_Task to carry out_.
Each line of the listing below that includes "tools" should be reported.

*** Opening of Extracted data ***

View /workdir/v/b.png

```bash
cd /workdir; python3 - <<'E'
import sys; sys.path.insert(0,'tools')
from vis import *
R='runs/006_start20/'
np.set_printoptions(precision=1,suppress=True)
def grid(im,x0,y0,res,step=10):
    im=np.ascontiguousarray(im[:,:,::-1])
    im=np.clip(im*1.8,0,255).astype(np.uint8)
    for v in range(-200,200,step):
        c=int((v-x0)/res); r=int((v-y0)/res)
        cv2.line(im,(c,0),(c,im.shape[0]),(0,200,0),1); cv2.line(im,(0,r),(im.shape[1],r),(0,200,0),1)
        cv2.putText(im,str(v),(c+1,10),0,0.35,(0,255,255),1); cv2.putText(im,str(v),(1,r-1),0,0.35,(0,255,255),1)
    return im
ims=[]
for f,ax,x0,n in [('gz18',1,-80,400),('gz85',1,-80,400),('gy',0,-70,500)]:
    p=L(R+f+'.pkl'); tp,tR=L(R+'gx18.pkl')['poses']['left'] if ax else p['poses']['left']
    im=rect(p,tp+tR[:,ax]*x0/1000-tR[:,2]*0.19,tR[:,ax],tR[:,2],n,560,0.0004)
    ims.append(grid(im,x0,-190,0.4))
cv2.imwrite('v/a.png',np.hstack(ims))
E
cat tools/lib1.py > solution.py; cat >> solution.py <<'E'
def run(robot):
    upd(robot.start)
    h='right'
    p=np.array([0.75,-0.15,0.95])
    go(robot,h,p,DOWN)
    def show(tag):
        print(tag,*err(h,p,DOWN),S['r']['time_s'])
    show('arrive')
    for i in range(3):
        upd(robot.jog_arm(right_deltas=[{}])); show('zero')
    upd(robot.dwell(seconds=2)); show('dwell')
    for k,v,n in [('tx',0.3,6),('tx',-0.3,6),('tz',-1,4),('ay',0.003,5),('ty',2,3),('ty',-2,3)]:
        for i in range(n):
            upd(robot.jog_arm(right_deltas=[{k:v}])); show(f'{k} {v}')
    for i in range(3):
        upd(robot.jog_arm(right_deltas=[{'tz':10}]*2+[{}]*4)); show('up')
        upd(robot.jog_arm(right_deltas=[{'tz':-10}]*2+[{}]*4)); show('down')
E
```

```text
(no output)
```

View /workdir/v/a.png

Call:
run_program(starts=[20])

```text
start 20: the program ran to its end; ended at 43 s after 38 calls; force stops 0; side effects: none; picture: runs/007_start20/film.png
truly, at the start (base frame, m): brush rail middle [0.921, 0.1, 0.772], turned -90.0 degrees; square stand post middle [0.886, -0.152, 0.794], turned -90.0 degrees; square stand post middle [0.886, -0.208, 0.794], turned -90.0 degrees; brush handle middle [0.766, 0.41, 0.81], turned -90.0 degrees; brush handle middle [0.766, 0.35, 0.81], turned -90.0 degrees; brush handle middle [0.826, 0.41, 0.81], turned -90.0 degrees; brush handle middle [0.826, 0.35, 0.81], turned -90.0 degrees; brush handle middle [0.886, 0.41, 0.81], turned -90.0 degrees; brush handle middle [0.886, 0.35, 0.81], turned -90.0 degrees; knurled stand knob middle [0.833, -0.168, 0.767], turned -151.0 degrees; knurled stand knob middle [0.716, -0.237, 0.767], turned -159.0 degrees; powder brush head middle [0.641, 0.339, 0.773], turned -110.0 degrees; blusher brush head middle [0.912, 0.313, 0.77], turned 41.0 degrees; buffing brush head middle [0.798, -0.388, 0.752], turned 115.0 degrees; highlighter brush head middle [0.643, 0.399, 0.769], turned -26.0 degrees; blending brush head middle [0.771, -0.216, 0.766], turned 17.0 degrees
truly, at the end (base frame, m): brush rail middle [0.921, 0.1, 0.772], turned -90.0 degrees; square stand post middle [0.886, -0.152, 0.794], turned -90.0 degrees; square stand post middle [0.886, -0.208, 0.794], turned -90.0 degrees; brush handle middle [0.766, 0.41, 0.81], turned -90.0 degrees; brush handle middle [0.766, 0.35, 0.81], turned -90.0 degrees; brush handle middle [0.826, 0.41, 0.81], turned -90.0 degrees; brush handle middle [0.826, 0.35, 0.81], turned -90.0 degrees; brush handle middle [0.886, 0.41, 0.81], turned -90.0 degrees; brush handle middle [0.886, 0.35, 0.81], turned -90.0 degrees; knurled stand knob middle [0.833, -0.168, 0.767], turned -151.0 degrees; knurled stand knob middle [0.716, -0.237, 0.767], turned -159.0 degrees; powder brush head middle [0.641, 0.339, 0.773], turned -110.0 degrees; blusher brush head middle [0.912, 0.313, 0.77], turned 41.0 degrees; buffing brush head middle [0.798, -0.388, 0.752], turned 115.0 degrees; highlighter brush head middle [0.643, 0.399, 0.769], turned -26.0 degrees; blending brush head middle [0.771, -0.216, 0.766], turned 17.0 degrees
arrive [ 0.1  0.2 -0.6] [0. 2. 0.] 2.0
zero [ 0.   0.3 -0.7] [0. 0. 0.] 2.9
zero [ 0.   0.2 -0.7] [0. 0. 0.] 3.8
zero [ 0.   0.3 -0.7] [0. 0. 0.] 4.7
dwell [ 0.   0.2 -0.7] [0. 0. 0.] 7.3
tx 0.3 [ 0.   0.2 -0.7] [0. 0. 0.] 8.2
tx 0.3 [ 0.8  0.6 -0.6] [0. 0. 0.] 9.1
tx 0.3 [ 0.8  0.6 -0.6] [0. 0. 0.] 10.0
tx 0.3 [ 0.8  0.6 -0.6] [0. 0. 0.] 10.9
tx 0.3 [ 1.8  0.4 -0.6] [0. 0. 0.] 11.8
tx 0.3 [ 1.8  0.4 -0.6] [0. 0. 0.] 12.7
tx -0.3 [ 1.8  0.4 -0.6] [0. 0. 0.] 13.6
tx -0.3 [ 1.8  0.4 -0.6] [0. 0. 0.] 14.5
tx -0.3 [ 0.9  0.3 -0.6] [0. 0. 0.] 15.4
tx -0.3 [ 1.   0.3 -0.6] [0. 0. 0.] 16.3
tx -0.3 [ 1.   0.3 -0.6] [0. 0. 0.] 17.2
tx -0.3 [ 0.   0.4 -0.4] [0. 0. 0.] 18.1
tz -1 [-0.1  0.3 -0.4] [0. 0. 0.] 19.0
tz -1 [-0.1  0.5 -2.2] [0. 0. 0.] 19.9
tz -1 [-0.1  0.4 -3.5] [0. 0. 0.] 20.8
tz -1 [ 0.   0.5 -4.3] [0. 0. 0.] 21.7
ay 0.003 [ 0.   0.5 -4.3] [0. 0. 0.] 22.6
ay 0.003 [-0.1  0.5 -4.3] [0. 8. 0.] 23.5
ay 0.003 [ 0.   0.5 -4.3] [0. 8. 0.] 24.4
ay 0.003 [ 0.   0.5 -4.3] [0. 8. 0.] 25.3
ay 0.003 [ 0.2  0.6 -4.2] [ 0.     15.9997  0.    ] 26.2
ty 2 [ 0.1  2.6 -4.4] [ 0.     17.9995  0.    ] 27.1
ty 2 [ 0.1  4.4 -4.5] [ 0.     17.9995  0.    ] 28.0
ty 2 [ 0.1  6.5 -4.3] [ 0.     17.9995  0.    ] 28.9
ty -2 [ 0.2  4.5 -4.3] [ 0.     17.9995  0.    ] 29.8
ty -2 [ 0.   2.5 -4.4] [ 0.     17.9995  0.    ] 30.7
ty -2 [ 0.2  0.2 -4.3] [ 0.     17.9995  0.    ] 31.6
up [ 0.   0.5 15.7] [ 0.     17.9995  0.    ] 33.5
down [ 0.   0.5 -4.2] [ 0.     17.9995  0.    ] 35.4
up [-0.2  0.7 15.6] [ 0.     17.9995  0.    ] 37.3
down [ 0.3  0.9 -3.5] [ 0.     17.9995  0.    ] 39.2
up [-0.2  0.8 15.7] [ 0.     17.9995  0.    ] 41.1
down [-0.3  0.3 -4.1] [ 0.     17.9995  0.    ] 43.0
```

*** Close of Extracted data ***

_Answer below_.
import sys; sys.path.insert(0,'tools')
cat tools/lib1.py > solution.py; cat >> solution.py <<'E'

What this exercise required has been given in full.